Nehemiah said in his prayer: Thou, even Thou, art Lord alone; Thou has made heaven, the heaven of heavens, with all their host (Neh. 9:6).
The great Daniel saw God on His throne-and a thousand thousands ministered unto Him, and ten thousand times ten thousand stood before Him (Chapters 9 and 10).
St. Paul speaking of the power of Christ says: Who is this image of the invisible God, the firstborn of every creature: For by Him were all things created, that are in heaven, and that are in earth, visible and invisible, whether they be thrones, or dominions, or principalities, or powers: all things were created by Him, and for Him. And He (Christ) is before all things, and by Him all things consist (Col. 1:15-17; cf. I Pet. 3:22).
Summing up all the names of the angelic hosts, St. Dionysius the Areopagite classifies them by their ranks-three times three equals nine: “thrones, dominions, principalities, seraphim’s, cherubim’s, powers, sovereignties, archangels, and angels.” All of them, however, we popularly call angels, or angelic hosts.
We read in the Book of Job, how the Lord gave answer to the complaints of that suffering man, saying: Where wast thou-when the morning stars (i.e. first created angels) sang together, and all the sons of God shouted for joy? (Job 38: 1-17).
And our sacred poet says:
Stars of the morning, so gloriously bright
Filled with celestial splendor and light
These that–where night never follows day-
Raise the ‘Thrice Holy’ song ever and age…
Then when the earth was first poised in mid space,
Then, when the planets first sped on their race,
Then, when were ended the six days employ,
Then, all the sons of God shouted for joy.
(Joseph the Hymnographer-Translation in the English Hymnal).
Our Orthodox Church has dedicated Monday to the holy angels. Therefore, every Monday in the church services we are reminded of the holy angels with praise and prayer: “Holy Archangels and Angels, pray to God for us.”
The angelic hosts were created before men.
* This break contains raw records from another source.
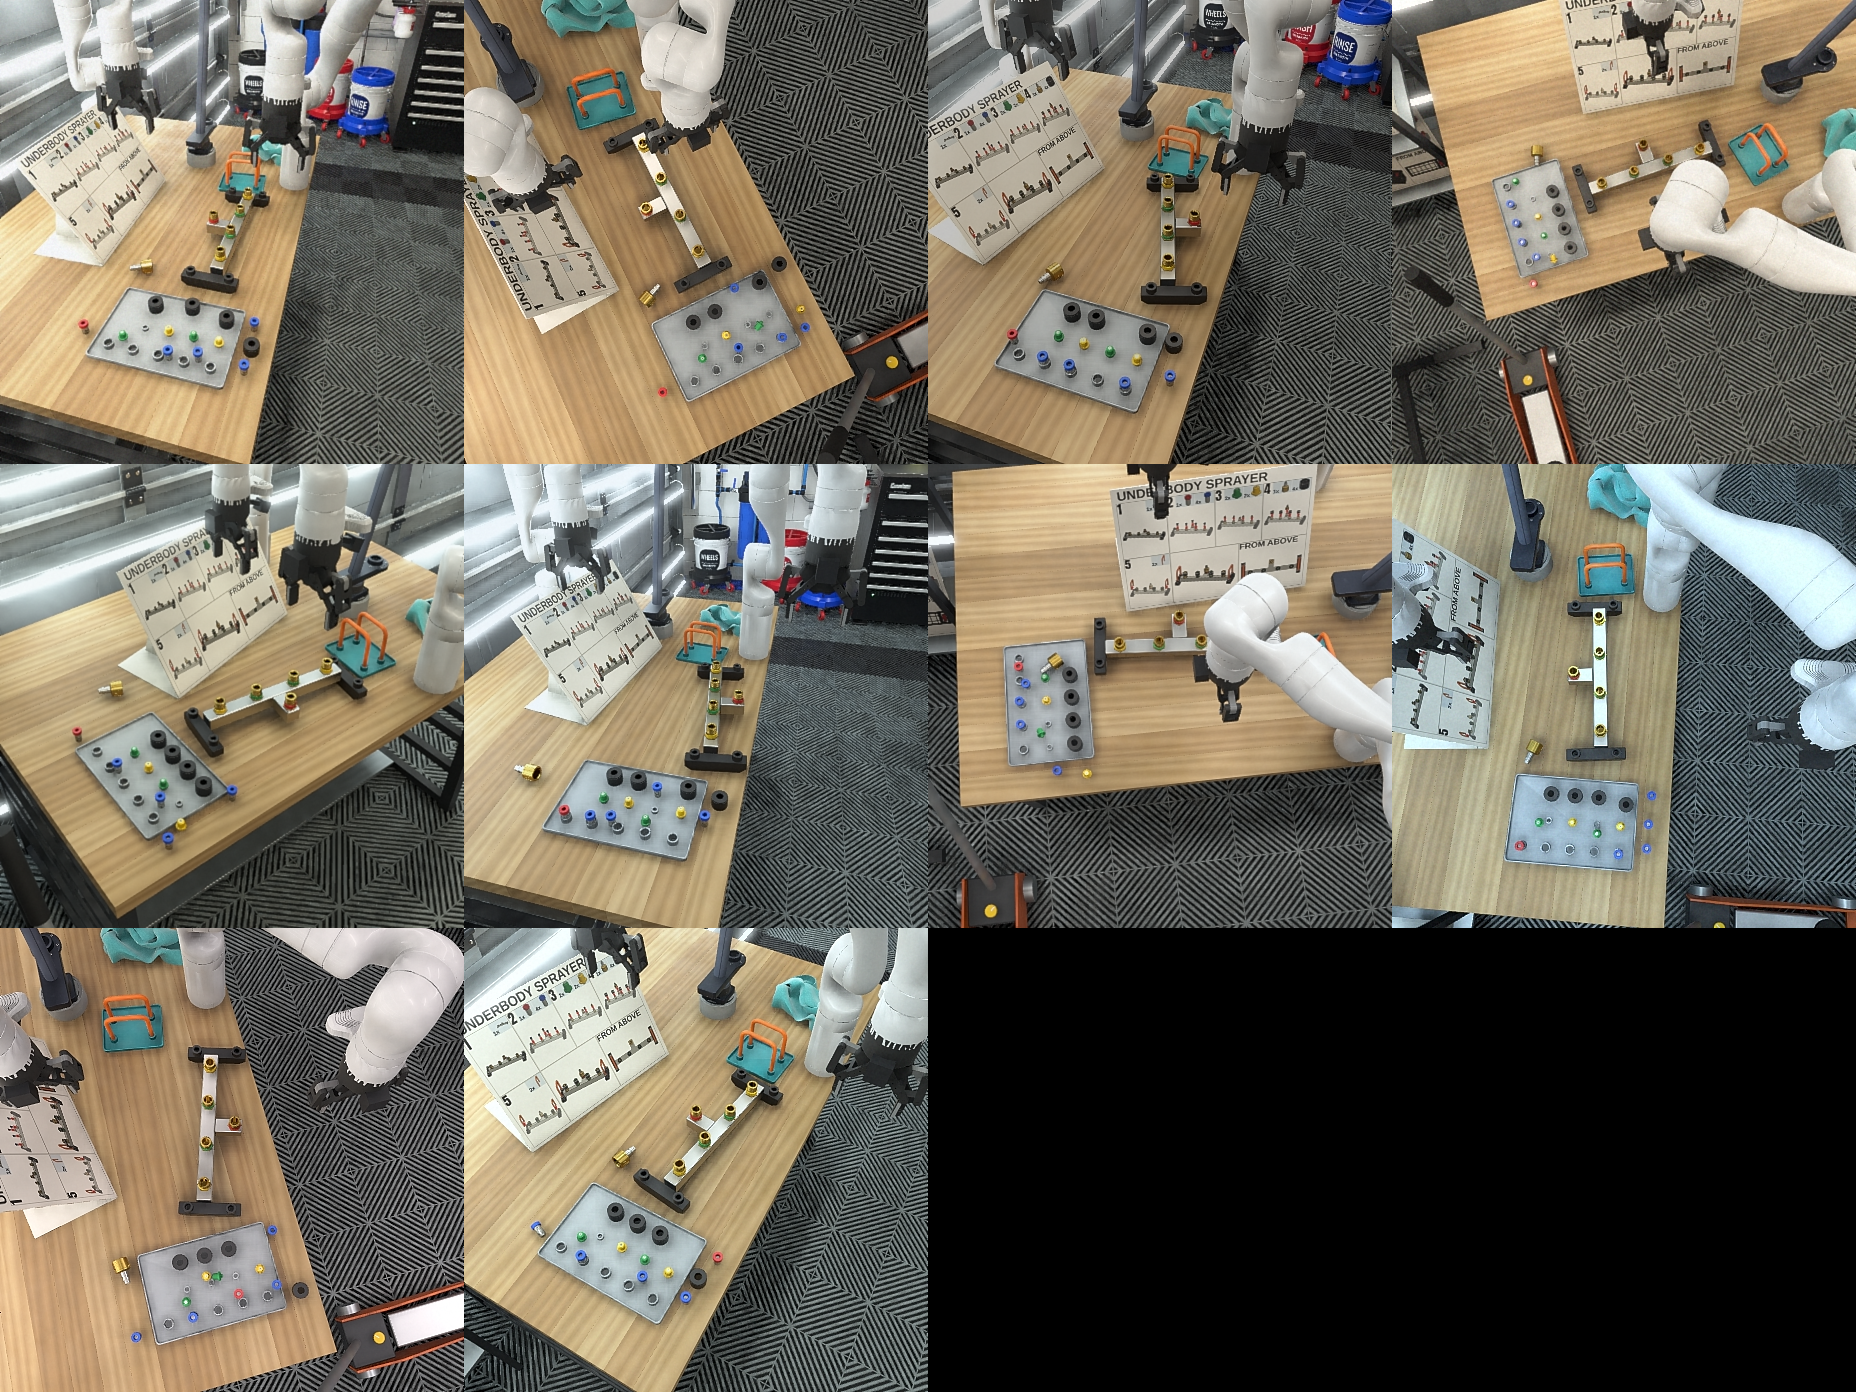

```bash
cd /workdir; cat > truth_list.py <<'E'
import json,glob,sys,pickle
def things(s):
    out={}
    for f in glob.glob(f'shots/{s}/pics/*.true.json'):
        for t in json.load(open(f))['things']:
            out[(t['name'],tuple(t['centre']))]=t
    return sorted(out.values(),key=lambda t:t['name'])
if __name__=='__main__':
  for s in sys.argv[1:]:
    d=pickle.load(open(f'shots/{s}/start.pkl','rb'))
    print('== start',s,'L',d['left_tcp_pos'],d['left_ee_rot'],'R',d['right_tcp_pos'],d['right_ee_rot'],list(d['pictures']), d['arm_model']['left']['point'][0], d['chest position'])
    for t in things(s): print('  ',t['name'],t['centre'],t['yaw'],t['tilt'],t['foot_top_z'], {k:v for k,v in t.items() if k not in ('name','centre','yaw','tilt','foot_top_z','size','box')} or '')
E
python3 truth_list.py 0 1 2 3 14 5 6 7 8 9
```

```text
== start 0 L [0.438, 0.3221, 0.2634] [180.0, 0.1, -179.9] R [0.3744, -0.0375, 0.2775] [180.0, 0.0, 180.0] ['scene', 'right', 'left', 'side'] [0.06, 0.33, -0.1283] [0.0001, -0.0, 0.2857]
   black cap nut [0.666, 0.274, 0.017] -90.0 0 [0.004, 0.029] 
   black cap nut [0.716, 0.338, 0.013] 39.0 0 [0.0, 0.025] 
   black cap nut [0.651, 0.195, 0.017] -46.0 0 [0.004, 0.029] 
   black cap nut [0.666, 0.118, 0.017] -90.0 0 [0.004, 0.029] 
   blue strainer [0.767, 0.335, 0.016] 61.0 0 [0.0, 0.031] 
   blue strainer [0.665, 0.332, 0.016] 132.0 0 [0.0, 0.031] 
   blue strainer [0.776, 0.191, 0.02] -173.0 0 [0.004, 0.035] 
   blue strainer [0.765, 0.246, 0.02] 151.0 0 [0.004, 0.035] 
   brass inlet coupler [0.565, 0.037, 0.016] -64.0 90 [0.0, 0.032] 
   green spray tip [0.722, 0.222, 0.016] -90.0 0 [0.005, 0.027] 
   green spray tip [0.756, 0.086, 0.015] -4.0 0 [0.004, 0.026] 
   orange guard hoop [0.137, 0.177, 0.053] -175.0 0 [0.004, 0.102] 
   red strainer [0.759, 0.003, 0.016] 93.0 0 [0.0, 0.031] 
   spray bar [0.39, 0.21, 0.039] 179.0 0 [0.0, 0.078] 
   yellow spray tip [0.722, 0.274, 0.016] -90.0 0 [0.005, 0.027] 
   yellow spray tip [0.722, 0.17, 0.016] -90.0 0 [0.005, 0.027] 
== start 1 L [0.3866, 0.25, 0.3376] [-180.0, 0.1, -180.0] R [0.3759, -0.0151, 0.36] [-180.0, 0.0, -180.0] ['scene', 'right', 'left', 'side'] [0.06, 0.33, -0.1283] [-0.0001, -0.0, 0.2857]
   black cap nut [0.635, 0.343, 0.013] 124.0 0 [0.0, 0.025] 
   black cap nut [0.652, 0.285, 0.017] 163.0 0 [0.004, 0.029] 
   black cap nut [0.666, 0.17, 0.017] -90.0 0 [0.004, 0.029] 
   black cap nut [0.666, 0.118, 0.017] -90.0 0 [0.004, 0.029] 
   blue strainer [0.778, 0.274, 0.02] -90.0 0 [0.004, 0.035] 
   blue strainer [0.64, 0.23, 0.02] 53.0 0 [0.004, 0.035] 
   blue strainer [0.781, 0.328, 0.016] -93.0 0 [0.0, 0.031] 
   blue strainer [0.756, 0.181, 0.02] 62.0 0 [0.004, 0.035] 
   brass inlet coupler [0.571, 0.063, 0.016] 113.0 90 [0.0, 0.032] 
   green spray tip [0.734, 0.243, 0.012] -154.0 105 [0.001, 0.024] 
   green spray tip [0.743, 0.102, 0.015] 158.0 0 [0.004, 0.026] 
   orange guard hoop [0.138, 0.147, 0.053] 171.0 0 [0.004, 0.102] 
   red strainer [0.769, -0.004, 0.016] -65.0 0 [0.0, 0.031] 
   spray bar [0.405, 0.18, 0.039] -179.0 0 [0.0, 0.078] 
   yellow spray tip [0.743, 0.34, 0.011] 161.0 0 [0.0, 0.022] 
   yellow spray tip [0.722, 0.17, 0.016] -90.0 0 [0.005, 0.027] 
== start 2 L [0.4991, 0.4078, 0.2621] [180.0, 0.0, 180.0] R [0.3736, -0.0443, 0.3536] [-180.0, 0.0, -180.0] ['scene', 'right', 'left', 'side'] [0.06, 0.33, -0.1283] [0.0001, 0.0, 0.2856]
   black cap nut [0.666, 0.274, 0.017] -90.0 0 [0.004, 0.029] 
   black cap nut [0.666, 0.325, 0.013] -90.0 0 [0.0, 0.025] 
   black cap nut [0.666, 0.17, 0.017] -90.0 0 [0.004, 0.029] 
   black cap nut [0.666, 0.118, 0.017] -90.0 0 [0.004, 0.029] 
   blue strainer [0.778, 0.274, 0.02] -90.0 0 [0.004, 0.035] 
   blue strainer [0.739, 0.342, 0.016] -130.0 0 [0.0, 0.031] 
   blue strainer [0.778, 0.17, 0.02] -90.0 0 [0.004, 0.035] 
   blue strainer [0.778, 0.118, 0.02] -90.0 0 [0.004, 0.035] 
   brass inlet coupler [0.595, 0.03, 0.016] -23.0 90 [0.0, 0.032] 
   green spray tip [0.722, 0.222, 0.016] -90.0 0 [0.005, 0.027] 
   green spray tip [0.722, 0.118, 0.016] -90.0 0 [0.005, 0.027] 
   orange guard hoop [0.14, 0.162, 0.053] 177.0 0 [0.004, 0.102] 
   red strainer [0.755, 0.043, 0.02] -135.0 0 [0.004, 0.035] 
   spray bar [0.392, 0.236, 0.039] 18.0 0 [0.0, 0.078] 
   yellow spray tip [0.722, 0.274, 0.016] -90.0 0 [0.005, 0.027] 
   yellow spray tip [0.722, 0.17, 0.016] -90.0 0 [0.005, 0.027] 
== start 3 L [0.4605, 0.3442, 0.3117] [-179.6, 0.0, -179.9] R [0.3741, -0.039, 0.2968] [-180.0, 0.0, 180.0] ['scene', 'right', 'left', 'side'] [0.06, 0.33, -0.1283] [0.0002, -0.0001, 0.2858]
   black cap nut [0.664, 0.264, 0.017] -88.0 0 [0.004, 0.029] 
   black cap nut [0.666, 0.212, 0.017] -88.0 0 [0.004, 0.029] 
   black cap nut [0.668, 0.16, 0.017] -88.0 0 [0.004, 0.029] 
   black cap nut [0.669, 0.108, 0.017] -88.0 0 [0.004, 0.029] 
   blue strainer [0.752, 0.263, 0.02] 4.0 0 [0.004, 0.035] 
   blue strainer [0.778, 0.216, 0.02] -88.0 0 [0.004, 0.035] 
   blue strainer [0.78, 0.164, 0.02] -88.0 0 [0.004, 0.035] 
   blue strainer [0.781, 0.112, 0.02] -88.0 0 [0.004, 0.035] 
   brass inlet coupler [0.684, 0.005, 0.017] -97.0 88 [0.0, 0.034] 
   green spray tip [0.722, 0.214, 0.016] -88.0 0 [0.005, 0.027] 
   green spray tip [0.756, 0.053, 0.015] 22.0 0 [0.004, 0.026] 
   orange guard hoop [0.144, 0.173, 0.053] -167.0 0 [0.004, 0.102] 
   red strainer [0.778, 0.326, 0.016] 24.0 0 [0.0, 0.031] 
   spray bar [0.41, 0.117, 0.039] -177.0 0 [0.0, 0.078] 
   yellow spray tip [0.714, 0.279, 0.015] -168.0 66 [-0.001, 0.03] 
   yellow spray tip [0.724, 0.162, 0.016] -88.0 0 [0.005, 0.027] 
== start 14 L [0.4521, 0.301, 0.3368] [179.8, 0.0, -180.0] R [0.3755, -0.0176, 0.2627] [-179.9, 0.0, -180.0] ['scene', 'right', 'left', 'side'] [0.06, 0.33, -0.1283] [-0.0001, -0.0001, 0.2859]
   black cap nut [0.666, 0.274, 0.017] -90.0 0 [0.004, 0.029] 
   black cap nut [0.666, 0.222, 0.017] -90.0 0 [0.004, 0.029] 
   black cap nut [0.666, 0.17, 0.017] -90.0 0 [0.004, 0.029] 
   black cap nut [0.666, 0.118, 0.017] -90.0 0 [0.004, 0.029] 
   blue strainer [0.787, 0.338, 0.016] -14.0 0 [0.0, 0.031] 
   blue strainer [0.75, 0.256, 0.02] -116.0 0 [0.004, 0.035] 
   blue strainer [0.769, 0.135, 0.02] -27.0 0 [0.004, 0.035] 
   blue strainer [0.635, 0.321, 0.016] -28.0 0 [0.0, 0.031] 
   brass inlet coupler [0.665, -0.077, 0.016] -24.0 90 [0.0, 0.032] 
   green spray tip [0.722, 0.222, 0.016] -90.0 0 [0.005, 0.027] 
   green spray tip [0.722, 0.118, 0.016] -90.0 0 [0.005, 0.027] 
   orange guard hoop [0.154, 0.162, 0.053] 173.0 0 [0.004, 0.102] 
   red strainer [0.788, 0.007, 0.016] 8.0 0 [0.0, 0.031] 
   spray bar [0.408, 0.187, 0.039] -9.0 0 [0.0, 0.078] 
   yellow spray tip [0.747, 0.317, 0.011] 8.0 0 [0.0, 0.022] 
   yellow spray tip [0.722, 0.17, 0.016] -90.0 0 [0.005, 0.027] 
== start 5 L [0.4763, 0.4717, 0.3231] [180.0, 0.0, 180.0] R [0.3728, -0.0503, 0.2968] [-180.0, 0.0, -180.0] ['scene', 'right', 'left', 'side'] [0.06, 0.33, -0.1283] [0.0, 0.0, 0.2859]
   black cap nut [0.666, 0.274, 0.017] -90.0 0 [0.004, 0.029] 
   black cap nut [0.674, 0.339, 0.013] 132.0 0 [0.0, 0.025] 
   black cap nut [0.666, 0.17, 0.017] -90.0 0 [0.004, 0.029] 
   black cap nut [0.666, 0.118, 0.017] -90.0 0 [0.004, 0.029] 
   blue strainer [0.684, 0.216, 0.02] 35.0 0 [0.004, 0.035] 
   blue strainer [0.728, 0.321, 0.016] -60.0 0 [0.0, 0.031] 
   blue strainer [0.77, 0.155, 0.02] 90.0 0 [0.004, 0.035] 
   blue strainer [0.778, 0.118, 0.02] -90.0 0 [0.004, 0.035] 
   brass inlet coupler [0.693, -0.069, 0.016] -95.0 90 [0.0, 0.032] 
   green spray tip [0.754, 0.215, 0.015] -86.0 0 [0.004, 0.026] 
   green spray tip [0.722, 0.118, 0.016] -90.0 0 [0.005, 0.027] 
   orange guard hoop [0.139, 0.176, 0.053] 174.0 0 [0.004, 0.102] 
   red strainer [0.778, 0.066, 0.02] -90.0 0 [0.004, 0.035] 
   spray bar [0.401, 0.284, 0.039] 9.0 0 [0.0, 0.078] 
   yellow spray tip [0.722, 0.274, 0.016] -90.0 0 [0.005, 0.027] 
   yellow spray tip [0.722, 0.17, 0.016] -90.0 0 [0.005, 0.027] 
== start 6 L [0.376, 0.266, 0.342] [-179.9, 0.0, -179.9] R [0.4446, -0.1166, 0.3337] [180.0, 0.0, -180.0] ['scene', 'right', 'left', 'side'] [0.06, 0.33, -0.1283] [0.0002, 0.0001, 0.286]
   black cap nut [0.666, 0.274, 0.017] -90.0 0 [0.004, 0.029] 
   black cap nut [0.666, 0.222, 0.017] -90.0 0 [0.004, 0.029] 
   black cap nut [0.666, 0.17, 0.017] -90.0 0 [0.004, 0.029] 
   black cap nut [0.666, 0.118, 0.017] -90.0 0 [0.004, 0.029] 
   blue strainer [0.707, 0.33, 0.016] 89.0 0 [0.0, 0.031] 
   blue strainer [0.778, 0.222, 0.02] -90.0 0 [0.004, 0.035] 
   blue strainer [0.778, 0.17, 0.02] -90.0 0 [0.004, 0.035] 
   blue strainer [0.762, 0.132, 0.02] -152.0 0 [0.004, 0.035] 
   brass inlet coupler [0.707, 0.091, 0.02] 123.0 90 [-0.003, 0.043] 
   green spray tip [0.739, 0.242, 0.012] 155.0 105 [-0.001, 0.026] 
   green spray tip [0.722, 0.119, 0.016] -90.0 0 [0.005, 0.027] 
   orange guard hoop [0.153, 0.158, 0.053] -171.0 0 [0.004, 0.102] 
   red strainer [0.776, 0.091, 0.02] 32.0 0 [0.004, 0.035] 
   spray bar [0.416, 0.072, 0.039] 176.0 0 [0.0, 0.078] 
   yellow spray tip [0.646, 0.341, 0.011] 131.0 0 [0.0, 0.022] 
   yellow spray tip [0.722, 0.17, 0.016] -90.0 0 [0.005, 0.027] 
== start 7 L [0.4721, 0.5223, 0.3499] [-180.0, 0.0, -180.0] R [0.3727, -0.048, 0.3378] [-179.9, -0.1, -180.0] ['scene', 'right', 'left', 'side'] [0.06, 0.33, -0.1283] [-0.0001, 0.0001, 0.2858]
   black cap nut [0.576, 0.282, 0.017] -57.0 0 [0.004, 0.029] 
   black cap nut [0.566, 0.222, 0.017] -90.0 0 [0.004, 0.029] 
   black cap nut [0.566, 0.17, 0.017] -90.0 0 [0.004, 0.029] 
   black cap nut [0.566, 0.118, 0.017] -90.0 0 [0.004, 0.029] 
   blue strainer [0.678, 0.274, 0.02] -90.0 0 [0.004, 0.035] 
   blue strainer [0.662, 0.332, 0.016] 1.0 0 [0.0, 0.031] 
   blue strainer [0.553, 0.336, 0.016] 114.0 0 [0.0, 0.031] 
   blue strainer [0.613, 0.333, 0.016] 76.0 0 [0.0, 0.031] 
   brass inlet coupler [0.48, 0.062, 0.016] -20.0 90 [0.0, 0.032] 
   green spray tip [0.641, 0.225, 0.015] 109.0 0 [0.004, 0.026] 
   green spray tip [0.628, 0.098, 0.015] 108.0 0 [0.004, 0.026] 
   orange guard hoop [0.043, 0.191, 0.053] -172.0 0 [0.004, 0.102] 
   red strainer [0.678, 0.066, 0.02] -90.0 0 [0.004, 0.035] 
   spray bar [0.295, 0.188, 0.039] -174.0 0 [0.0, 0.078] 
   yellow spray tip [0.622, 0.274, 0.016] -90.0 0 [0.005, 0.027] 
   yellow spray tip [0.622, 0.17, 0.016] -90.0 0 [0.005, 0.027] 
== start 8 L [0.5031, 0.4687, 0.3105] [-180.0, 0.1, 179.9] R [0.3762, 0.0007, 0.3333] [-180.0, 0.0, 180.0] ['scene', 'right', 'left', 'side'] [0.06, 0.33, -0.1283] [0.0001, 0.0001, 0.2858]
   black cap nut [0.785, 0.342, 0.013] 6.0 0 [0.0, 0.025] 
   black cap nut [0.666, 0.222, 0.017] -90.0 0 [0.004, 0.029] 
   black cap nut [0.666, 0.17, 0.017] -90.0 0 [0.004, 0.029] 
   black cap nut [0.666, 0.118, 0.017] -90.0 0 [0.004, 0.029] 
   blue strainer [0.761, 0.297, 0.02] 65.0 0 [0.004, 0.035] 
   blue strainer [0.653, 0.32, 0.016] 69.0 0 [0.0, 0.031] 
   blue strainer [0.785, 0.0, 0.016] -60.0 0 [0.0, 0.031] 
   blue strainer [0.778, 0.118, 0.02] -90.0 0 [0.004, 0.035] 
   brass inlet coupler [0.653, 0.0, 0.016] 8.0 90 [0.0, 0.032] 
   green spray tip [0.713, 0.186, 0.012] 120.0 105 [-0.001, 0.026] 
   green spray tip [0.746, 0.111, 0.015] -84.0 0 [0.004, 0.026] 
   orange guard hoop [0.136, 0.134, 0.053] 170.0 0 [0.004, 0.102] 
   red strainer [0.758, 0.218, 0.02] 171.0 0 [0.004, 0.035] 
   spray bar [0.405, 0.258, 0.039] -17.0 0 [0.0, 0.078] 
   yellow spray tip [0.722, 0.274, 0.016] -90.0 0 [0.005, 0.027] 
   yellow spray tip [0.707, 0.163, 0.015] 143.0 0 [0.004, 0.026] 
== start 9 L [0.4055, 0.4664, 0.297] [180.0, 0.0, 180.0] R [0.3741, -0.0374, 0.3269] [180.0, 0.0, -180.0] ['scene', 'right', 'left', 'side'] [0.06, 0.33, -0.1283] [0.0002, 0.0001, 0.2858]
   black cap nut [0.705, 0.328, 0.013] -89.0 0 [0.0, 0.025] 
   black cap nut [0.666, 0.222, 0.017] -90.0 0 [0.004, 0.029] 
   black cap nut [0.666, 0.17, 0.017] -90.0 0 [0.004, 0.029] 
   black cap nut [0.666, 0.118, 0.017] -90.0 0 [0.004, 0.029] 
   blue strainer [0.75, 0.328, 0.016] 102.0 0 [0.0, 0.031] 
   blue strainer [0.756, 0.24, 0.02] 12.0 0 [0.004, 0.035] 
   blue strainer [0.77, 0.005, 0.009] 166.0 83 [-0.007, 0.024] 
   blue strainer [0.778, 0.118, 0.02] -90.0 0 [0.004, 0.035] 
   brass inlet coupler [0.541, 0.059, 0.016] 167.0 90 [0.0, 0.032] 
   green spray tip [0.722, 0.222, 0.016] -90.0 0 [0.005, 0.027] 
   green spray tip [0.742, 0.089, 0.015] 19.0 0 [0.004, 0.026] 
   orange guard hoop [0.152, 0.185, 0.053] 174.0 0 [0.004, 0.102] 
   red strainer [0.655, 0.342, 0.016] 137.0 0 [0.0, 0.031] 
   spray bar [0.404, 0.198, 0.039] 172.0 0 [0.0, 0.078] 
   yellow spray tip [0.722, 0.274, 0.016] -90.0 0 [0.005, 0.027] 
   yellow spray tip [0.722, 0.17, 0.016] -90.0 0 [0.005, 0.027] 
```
That is the first reason we call them our elder brethren.
The Nature of Angels
The nature of angels is in some ways quite different from the nature of man, and in other ways similar to it. On the one hand, the differences are these: The angels are bodiless and, as such, invisible to our physical eyes. Having no body, they consequently have no bodily needs or desires and passions, no cares about food, drink, clothes or shelter. Nor do they possess the impulse and cravings for procreation. They neither marry nor are given in marriage (Matt. 22:30). They have no worries about the future either, and no fear of death. For, though God created them before man, they are neither aged nor aging, but unchangingly youthful, beautiful and strong. They have no anxiety about their salvation and no struggle for immorality, being already immortal. Unlike men, they are not faltering between good and evil, being already good and holy as when God created them.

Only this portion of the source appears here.